La retorica del vittimismo: Simone Pillon e la ricerca ossessiva del nemico

L'ultima sortita social di Simone Pillon offre uno spaccato piuttosto chiaro di quella che potremmo definire una "strategia dell'ossessione". Davanti alla cronaca nera, che richiede rigore e analisi dei fatti, l'ex senatore sceglie la strada della polemica stucchevole, cercando di scovare, in ogni notizia, il pretesto per alimentare la propria narrazione politica. Il meccanismo è elementare quanto prevedibile: si prende un fatto di cronaca, si ipotizza una presunta disparità di trattamento da parte della stampa e si costruisce sopra un castello di vittimismo.
In questo caso, l'occasione è fornita dall'omicidio di Ann Widdecombe. Pillon contesta il modo in cui i media riportano le origini o i tratti somatici dei sospettati, lanciando una sfida retorica sulla liceità di definire un sospettato come "britannico e bianco". L'obiettivo, chiaramente, non è una reale riflessione sul giornalismo, bensì la costruzione di un falso dilemma: l'idea che esista un pregiudizio sistematico contro le narrazioni che coinvolgono individui appartenenti a minoranze, a discapito di una supposta verità che verrebbe "nascosta".

Ciò che emerge con prepotenza è l'incapacità, o la volontà deliberata, di non accettare la complessità della realtà. Quando la cronaca riporta che un assassino non è necessariamente identificabile secondo i canoni della propria parte politica, Pillon avverte il bisogno di reagire cercando un capro espiatorio. Il vittimismo diventa così lo scudo perfetto per non confrontarsi con fatti che non si incastrano nella propria visione del mondo. La realtà, però, non ha bisogno di confermare le opinioni di nessuno, ma di essere analizzata per quello che è.
A questo si aggiunge un tratto distintivo della comunicazione dell'ex senatore: il richiamo ossessivo e costante a temi come i diritti delle persone LGBT e l'accoglienza dei migranti. Anche in contesti che nulla hanno a che vedere con queste questioni, Pillon riesce a inserire, quasi come un riflesso pavloviano, il disprezzo verso tutto ciò che riguarda l'inclusione. Che si tratti di commentare un omicidio in Gran Bretagna o una questione di politica interna, il bersaglio rimane lo stesso: le minoranze e chiunque si impegni per garantire loro diritti e tutele.

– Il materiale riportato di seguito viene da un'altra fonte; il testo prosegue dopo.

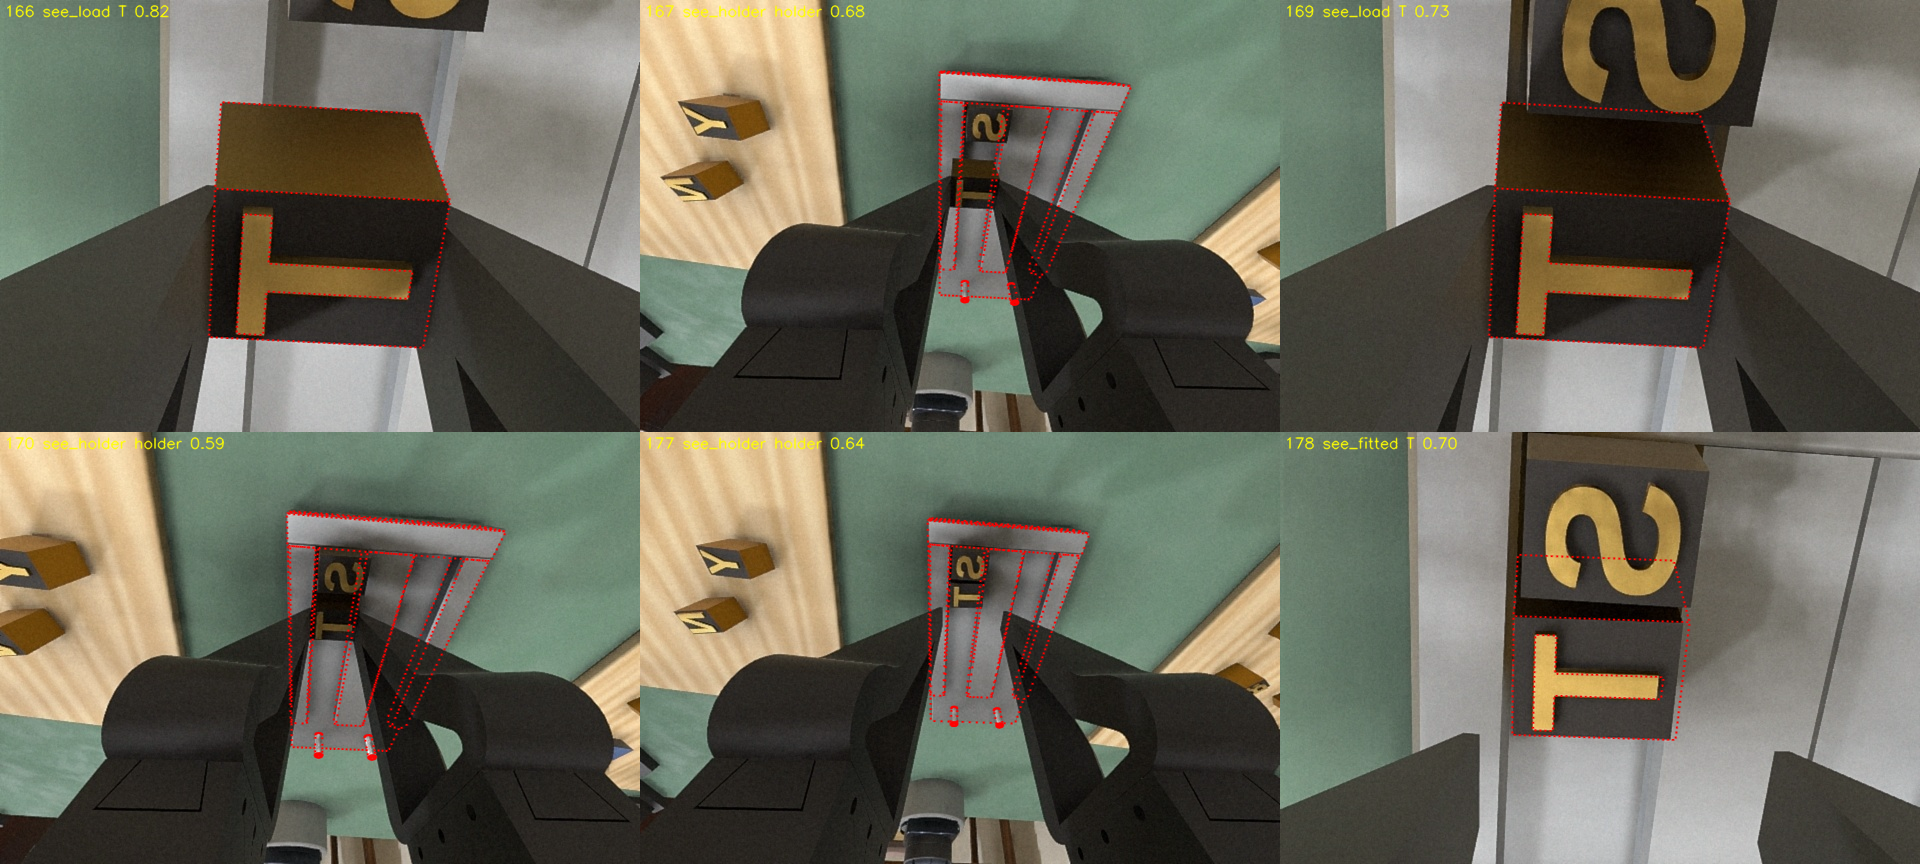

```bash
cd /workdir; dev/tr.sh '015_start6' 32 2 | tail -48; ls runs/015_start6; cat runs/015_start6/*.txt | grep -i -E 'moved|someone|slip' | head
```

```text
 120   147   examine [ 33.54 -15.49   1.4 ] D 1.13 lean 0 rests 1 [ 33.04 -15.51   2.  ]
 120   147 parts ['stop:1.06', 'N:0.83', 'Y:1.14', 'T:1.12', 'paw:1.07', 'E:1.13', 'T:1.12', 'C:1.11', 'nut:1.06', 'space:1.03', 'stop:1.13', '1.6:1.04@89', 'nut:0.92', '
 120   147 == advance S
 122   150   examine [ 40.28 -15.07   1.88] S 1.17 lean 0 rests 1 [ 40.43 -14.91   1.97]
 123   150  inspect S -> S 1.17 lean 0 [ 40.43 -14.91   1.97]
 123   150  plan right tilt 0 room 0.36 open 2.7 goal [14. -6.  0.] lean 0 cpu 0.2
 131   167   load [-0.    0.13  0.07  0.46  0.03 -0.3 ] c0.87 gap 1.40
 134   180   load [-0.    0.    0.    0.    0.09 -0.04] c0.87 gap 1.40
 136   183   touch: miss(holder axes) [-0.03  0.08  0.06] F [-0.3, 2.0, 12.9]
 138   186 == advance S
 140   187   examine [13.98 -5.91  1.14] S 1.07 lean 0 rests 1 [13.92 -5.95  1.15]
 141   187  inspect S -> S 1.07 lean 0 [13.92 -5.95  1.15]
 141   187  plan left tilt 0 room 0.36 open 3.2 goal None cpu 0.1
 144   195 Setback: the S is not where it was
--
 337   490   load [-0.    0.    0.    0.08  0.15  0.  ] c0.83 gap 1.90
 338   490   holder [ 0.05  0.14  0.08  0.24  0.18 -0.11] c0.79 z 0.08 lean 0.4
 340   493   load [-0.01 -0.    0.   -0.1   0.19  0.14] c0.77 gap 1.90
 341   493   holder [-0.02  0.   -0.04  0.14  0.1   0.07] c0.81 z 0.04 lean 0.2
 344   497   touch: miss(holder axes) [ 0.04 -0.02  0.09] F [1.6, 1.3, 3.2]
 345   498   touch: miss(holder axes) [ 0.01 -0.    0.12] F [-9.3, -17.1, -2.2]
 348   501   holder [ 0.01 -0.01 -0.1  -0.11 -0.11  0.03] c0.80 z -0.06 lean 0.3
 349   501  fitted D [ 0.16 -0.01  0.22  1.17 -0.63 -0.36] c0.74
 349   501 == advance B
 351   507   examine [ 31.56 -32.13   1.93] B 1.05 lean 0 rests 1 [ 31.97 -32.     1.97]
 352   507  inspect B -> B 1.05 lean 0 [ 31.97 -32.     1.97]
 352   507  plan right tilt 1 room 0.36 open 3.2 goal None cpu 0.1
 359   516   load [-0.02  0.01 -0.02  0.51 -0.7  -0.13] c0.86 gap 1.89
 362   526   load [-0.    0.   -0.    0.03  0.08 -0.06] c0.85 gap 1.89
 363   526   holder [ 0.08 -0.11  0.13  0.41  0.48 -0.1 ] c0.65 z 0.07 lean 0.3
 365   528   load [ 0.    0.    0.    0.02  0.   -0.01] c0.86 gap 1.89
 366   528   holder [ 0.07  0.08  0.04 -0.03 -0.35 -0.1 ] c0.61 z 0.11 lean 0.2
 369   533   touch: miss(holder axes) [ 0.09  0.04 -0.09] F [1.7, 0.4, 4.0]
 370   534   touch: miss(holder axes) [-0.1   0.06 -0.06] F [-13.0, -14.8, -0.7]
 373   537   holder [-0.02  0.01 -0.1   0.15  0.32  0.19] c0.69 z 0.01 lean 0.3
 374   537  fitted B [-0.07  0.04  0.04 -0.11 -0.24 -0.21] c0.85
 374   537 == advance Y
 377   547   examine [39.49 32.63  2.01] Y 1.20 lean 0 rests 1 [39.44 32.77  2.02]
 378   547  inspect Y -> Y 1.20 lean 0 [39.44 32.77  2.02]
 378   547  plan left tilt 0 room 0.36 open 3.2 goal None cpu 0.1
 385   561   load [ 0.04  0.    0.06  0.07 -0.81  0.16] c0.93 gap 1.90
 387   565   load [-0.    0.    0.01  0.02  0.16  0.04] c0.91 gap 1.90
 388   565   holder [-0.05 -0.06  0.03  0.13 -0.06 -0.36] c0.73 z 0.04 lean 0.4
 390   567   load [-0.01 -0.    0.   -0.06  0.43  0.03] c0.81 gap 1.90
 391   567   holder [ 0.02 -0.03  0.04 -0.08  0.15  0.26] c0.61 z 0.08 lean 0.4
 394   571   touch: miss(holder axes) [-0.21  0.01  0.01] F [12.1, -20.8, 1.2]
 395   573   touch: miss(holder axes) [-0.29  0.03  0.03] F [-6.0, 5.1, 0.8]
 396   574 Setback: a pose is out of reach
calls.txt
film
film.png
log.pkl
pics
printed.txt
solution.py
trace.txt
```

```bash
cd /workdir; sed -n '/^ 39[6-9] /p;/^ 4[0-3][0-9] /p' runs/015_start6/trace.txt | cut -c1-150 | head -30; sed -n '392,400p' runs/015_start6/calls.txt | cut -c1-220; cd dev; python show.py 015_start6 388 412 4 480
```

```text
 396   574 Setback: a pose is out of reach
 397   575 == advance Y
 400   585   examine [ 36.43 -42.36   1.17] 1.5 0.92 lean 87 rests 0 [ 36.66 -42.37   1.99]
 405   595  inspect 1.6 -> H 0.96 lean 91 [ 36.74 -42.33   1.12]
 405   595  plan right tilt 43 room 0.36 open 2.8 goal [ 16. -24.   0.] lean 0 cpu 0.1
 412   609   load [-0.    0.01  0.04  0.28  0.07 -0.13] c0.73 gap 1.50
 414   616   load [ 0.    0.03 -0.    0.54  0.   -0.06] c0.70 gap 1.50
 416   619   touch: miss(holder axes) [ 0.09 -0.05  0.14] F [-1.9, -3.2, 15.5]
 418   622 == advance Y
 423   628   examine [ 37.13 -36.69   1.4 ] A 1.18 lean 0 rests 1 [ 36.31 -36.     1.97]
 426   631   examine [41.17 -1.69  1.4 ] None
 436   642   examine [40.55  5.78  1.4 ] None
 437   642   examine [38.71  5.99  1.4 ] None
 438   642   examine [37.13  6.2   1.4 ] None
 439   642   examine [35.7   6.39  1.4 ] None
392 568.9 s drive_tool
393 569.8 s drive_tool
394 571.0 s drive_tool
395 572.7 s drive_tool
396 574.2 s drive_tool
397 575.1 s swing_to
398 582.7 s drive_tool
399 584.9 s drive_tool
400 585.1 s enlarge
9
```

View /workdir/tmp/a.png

Questa strategia comunicativa non è casuale. Puntare il dito contro chi si occupa di diritti umani o di accoglienza, accusando queste attività di essere la causa di inefficienze o drammi sociali, è un metodo efficace per mobilitare la propria base elettorale attraverso la polarizzazione. È un modo di fare politica che non cerca la risoluzione dei problemi, ma la creazione di un nemico permanente, delegittimando chiunque scelga di non percorrere la strada della discriminazione. In definitiva, l'ossessione di Pillon non racconta nulla sulla verità dei fatti, ma rivela molto sulla debolezza di un impianto politico che ha costante bisogno di creare polemiche artificiali per sopravvivere.